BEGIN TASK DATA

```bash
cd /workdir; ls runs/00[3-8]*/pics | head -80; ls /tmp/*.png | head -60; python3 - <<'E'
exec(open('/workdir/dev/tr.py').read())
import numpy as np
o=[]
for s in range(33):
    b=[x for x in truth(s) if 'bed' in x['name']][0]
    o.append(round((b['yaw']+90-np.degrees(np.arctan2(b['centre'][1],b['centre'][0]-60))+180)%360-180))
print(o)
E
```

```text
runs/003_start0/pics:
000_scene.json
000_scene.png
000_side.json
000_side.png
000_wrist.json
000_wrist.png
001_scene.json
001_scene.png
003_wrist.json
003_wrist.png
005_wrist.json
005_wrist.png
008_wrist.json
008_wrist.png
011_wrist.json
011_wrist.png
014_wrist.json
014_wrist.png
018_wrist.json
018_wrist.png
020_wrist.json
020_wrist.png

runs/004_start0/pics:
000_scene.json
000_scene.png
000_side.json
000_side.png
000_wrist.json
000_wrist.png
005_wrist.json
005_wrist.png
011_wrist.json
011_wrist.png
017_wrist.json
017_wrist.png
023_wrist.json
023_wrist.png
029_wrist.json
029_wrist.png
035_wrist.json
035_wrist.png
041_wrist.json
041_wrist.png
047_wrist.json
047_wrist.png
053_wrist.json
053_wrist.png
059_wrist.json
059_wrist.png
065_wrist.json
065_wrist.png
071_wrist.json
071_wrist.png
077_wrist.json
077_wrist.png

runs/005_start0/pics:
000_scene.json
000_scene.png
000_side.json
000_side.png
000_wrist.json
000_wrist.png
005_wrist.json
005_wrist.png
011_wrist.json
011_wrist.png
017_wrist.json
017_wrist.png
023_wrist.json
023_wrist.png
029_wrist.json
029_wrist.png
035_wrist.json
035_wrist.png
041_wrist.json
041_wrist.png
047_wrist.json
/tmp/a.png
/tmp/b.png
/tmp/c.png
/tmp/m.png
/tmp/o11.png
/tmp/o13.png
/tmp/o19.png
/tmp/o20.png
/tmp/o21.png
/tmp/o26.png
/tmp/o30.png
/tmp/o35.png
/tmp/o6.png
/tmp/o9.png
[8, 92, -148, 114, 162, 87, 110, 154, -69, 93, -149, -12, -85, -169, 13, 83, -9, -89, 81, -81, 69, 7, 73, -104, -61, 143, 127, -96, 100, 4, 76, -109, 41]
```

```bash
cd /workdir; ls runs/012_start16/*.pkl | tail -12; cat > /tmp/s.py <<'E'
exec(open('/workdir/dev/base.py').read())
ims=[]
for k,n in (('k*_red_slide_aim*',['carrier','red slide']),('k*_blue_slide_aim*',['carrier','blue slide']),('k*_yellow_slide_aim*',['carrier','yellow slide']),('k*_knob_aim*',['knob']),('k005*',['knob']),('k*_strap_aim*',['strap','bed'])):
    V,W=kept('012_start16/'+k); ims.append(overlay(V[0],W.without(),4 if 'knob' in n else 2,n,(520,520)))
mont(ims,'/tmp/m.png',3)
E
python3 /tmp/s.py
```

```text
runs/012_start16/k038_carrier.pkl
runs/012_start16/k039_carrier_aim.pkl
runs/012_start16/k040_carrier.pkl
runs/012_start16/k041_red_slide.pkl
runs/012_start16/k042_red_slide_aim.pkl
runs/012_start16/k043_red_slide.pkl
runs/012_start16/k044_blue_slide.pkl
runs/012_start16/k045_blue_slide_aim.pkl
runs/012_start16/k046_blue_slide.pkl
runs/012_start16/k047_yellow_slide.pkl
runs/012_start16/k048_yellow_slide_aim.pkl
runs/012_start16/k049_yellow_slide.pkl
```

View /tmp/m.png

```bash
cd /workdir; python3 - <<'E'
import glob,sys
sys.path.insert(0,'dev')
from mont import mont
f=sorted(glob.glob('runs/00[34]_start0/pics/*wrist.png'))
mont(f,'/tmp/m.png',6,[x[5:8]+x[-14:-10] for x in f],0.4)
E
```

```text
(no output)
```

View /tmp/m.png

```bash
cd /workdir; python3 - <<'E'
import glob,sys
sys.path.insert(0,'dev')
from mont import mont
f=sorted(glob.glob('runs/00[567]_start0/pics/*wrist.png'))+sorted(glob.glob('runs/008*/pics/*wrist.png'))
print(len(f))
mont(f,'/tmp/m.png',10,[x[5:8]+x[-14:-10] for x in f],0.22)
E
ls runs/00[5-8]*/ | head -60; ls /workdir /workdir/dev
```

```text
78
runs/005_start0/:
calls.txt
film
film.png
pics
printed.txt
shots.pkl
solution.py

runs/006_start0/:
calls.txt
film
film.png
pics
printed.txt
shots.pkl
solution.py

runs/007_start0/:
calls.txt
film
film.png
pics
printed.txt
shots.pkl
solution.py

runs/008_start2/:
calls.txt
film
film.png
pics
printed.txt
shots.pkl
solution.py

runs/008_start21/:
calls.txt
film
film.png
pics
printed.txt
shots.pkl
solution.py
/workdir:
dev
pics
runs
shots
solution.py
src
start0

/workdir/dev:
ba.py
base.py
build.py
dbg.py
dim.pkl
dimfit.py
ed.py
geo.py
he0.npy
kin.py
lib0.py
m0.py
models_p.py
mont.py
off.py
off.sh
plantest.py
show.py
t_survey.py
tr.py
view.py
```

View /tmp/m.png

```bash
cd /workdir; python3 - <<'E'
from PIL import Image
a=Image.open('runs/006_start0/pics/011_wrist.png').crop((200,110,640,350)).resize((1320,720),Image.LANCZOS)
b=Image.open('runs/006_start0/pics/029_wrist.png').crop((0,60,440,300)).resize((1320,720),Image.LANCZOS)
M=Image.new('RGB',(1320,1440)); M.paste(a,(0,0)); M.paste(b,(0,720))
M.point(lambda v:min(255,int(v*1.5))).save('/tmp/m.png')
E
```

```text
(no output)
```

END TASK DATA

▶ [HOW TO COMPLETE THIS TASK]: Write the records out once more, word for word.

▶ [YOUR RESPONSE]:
```bash
cd /workdir; ls runs/00[3-8]*/pics | head -80; ls /tmp/*.png | head -60; python3 - <<'E'
exec(open('/workdir/dev/tr.py').read())
import numpy as np
o=[]
for s in range(33):
    b=[x for x in truth(s) if 'bed' in x['name']][0]
    o.append(round((b['yaw']+90-np.degrees(np.arctan2(b['centre'][1],b['centre'][0]-60))+180)%360-180))
print(o)
E
```

```text
runs/003_start0/pics:
000_scene.json
000_scene.png
000_side.json
000_side.png
000_wrist.json
000_wrist.png
001_scene.json
001_scene.png
003_wrist.json
003_wrist.png
005_wrist.json
005_wrist.png
008_wrist.json
008_wrist.png
011_wrist.json
011_wrist.png
014_wrist.json
014_wrist.png
018_wrist.json
018_wrist.png
020_wrist.json
020_wrist.png

runs/004_start0/pics:
000_scene.json
000_scene.png
000_side.json
000_side.png
000_wrist.json
000_wrist.png
005_wrist.json
005_wrist.png
011_wrist.json
011_wrist.png
017_wrist.json
017_wrist.png
023_wrist.json
023_wrist.png
029_wrist.json
029_wrist.png
035_wrist.json
035_wrist.png
041_wrist.json
041_wrist.png
047_wrist.json
047_wrist.png
053_wrist.json
053_wrist.png
059_wrist.json
059_wrist.png
065_wrist.json
065_wrist.png
071_wrist.json
071_wrist.png
077_wrist.json
077_wrist.png

runs/005_start0/pics:
000_scene.json
000_scene.png
000_side.json
000_side.png
000_wrist.json
000_wrist.png
005_wrist.json
005_wrist.png
011_wrist.json
011_wrist.png
017_wrist.json
017_wrist.png
023_wrist.json
023_wrist.png
029_wrist.json
029_wrist.png
035_wrist.json
035_wrist.png
041_wrist.json
041_wrist.png
047_wrist.json
/tmp/a.png
/tmp/b.png
/tmp/c.png
/tmp/m.png
/tmp/o11.png
/tmp/o13.png
/tmp/o19.png
/tmp/o20.png
/tmp/o21.png
/tmp/o26.png
/tmp/o30.png
/tmp/o35.png
/tmp/o6.png
/tmp/o9.png
[8, 92, -148, 114, 162, 87, 110, 154, -69, 93, -149, -12, -85, -169, 13, 83, -9, -89, 81, -81, 69, 7, 73, -104, -61, 143, 127, -96, 100, 4, 76, -109, 41]
```

```bash
cd /workdir; ls runs/012_start16/*.pkl | tail -12; cat > /tmp/s.py <<'E'
exec(open('/workdir/dev/base.py').read())
ims=[]
for k,n in (('k*_red_slide_aim*',['carrier','red slide']),('k*_blue_slide_aim*',['carrier','blue slide']),('k*_yellow_slide_aim*',['carrier','yellow slide']),('k*_knob_aim*',['knob']),('k005*',['knob']),('k*_strap_aim*',['strap','bed'])):
    V,W=kept('012_start16/'+k); ims.append(overlay(V[0],W.without(),4 if 'knob' in n else 2,n,(520,520)))
mont(ims,'/tmp/m.png',3)
E
python3 /tmp/s.py
```

```text
runs/012_start16/k038_carrier.pkl
runs/012_start16/k039_carrier_aim.pkl
runs/012_start16/k040_carrier.pkl
runs/012_start16/k041_red_slide.pkl
runs/012_start16/k042_red_slide_aim.pkl
runs/012_start16/k043_red_slide.pkl
runs/012_start16/k044_blue_slide.pkl
runs/012_start16/k045_blue_slide_aim.pkl
runs/012_start16/k046_blue_slide.pkl
runs/012_start16/k047_yellow_slide.pkl
runs/012_start16/k048_yellow_slide_aim.pkl
runs/012_start16/k049_yellow_slide.pkl
```

View /tmp/m.png

```bash
cd /workdir; python3 - <<'E'
import glob,sys
sys.path.insert(0,'dev')
from mont import mont
f=sorted(glob.glob('runs/00[34]_start0/pics/*wrist.png'))
mont(f,'/tmp/m.png',6,[x[5:8]+x[-14:-10] for x in f],0.4)
E
```

```text
(no output)
```

View /tmp/m.png

```bash
cd /workdir; python3 - <<'E'
import glob,sys
sys.path.insert(0,'dev')
from mont import mont
f=sorted(glob.glob('runs/00[567]_start0/pics/*wrist.png'))+sorted(glob.glob('runs/008*/pics/*wrist.png'))
print(len(f))
mont(f,'/tmp/m.png',10,[x[5:8]+x[-14:-10] for x in f],0.22)
E
ls runs/00[5-8]*/ | head -60; ls /workdir /workdir/dev
```

```text
78
runs/005_start0/:
calls.txt
film
film.png
pics
printed.txt
shots.pkl
solution.py

runs/006_start0/:
calls.txt
film
film.png
pics
printed.txt
shots.pkl
solution.py

runs/007_start0/:
calls.txt
film
film.png
pics
printed.txt
shots.pkl
solution.py

runs/008_start2/:
calls.txt
film
film.png
pics
printed.txt
shots.pkl
solution.py

runs/008_start21/:
calls.txt
film
film.png
pics
printed.txt
shots.pkl
solution.py
/workdir:
dev
pics
runs
shots
solution.py
src
start0

/workdir/dev:
ba.py
base.py
build.py
dbg.py
dim.pkl
dimfit.py
ed.py
geo.py
he0.npy
kin.py
lib0.py
m0.py
models_p.py
mont.py
off.py
off.sh
plantest.py
show.py
t_survey.py
tr.py
view.py
```

View /tmp/m.png

```bash
cd /workdir; python3 - <<'E'
from PIL import Image
a=Image.open('runs/006_start0/pics/011_wrist.png').crop((200,110,640,350)).resize((1320,720),Image.LANCZOS)
b=Image.open('runs/006_start0/pics/029_wrist.png').crop((0,60,440,300)).resize((1320,720),Image.LANCZOS)
M=Image.new('RGB',(1320,1440)); M.paste(a,(0,0)); M.paste(b,(0,720))
M.point(lambda v:min(255,int(v*1.5))).save('/tmp/m.png')
E
```

```text
(no output)
```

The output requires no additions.